I don’t want to draw too many close parallels to our American history, but we can’t help but notice the similarities. June 19, 1865 is rightly celebrated. But think about it – only a fraction of the people who were held as slaves in Texas actually lived in Galveston. So only a few of them knew that on that day, Juneteenth, they were free. Contrary to public myth, that original order was not read aloud by any Union soldiers or by General Granger. In fact, he had an aversion to speaking in public. So though that day was the day of victory, of emancipation, of freedom and liberation, it took a long time for the word to spread. It had to be printed in newspapers, and notices, and handbills. It took weeks for the news to spread. And think of it – the thirteenth amendment, outlawing all slavery, wouldn’t be ratified until December of that year. Separate but equal was still the law of the land for almost another hundred years. Juneteenth may have been the day of victory, but its ramification had not yet come to fruition. It was the promissory note.
This lesson is instructive for us. We linger in this uncertain place, on this uneasy Good Friday. Fully aware of the power that sin and death can still wield and yet confident of the victory that has been won for us. Jesus’ death has trampled down death. On this day, Jesus has defeated the power of sin. “It is finished,” Jesus says. And yet we can see that now only as the downpayment, the promissory note that is still being paid, still being worked out.
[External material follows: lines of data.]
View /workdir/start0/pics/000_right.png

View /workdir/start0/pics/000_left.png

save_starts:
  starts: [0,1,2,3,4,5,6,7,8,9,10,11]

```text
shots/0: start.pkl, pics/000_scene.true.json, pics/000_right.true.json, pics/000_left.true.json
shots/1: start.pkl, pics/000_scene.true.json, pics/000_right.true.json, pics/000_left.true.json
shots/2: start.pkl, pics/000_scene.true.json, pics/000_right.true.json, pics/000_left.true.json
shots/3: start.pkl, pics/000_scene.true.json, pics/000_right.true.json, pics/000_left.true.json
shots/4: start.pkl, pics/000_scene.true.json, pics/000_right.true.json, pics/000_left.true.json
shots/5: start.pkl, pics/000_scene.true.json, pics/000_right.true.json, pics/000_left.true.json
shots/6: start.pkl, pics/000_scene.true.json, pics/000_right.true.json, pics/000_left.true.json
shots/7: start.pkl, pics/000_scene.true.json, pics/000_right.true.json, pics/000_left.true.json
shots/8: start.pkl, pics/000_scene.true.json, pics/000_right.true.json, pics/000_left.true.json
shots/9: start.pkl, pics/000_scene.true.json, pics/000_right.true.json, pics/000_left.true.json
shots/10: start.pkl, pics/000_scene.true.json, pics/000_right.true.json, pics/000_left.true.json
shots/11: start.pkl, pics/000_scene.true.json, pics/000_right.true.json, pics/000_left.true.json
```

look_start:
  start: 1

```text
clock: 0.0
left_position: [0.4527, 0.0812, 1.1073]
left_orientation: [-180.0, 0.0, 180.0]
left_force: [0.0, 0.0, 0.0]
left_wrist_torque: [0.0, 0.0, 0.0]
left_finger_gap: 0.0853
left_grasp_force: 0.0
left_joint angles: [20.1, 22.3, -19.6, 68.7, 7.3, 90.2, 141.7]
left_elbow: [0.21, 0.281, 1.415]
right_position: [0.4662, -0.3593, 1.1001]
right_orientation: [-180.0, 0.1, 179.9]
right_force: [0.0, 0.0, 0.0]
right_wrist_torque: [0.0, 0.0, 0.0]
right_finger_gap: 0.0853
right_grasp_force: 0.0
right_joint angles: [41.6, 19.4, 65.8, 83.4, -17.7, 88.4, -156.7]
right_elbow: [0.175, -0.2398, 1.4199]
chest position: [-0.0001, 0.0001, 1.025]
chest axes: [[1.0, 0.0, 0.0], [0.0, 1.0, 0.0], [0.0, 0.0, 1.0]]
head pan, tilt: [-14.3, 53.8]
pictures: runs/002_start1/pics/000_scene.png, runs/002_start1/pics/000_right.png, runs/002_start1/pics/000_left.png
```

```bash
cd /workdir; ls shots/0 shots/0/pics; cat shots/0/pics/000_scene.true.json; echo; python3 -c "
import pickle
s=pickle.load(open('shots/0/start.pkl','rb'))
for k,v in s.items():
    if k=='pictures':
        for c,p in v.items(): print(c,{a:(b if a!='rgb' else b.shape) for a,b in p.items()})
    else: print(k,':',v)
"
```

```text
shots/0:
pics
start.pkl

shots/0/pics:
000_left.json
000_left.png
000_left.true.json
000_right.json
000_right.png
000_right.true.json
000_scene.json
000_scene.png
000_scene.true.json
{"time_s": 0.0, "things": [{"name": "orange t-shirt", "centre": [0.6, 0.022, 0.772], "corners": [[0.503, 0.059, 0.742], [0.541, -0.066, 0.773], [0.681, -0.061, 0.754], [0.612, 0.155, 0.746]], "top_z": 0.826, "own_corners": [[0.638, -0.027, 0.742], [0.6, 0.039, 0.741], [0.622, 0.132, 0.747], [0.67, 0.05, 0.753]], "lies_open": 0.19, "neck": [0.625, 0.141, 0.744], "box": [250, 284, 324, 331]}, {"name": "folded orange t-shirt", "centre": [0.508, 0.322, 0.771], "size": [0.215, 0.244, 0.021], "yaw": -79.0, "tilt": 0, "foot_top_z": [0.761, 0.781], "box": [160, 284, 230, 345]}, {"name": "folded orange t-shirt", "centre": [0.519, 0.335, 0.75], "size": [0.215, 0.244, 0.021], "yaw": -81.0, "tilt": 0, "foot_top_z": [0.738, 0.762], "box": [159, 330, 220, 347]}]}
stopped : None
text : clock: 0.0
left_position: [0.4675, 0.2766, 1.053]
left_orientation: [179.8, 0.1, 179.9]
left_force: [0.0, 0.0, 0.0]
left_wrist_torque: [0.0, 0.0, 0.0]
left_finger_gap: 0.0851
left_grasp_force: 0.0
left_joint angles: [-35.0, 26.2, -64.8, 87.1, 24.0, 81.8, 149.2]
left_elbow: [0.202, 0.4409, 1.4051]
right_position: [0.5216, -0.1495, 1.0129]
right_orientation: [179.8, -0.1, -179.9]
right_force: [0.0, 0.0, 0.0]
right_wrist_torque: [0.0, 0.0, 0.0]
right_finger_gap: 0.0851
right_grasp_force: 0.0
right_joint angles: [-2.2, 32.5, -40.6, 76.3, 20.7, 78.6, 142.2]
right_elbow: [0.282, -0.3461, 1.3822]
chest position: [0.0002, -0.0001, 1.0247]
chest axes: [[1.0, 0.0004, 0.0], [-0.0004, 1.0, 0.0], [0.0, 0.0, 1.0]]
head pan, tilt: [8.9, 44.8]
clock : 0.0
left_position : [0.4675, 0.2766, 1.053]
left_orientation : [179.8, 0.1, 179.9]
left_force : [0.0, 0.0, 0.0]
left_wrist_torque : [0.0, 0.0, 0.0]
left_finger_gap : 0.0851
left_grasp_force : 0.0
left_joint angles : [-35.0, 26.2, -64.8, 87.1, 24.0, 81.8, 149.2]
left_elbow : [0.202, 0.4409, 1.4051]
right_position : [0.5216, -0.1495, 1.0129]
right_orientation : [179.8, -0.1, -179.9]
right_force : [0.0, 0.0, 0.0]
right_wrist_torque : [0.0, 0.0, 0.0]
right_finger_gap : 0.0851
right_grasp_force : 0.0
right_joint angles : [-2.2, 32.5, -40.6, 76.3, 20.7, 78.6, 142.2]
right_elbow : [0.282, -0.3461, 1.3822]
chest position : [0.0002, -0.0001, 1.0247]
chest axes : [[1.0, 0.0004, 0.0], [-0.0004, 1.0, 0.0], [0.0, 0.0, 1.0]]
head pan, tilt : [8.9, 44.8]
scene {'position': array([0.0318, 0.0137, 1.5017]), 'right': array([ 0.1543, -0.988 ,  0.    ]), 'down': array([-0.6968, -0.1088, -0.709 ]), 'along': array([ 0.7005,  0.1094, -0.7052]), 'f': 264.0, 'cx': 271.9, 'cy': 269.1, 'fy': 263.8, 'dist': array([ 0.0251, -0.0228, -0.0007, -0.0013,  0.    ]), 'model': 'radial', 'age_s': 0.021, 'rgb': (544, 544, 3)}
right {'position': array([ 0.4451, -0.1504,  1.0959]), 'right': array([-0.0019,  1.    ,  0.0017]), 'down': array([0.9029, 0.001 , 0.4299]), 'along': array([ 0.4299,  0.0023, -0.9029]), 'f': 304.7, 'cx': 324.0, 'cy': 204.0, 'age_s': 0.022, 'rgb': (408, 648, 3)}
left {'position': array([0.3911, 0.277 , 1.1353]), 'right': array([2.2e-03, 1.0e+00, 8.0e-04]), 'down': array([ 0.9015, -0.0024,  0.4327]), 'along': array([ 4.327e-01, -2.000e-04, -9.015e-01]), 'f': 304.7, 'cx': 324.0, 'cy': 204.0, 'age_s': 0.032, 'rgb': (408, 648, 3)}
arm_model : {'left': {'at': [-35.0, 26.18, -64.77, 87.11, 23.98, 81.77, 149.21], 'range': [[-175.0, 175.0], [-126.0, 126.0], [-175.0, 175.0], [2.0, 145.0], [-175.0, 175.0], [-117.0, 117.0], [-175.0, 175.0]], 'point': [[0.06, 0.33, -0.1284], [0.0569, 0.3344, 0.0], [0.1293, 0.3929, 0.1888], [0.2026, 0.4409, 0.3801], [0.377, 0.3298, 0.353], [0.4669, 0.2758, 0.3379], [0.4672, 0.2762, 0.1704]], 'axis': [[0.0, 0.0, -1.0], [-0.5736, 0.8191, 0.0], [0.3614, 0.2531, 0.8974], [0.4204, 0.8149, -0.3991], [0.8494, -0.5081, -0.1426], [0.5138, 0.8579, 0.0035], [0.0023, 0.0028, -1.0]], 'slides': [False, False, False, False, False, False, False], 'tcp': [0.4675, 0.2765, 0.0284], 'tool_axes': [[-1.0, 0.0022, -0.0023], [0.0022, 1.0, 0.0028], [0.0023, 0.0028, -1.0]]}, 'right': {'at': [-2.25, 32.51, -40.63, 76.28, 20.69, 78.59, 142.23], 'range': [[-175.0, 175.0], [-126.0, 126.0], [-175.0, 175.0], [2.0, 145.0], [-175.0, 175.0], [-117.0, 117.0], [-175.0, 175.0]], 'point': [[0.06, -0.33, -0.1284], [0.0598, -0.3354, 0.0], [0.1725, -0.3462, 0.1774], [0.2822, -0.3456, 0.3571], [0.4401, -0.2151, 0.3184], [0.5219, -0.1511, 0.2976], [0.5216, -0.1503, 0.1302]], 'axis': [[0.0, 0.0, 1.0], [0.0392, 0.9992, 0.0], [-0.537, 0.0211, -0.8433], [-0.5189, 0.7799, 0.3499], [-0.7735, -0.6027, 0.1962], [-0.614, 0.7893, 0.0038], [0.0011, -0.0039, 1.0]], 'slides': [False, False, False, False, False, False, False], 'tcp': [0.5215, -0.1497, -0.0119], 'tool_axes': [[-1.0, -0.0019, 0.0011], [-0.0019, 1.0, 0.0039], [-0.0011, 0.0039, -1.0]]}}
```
And just because it has happened, just because his death has set us free from death, does not mean that everybody knows it. Like that first Juneteenth ordered that effectually only liberated a few enslaved people, the overwhelming majority of people who follow Jesus were not there that day on Golgotha. We were not there, we did not share the last meal with him, we did not see him bleed and die, we did not help bury him. We only heard the word of victory later. So it is our duty, our solemn obligation, to spread the word so that the world would know it is free from sin, free from death, free from lonliness. We won’t make them free by spreading the word; Jesus already did that. But we must spread the word so that they would know they are free.
So yes, Easter will come with its lilies and chocolate and seersucker suits. But today, today is the celebration. Today is freedom from death. Today is emancipation from sin. Today is liberation from evil. Today is the victory.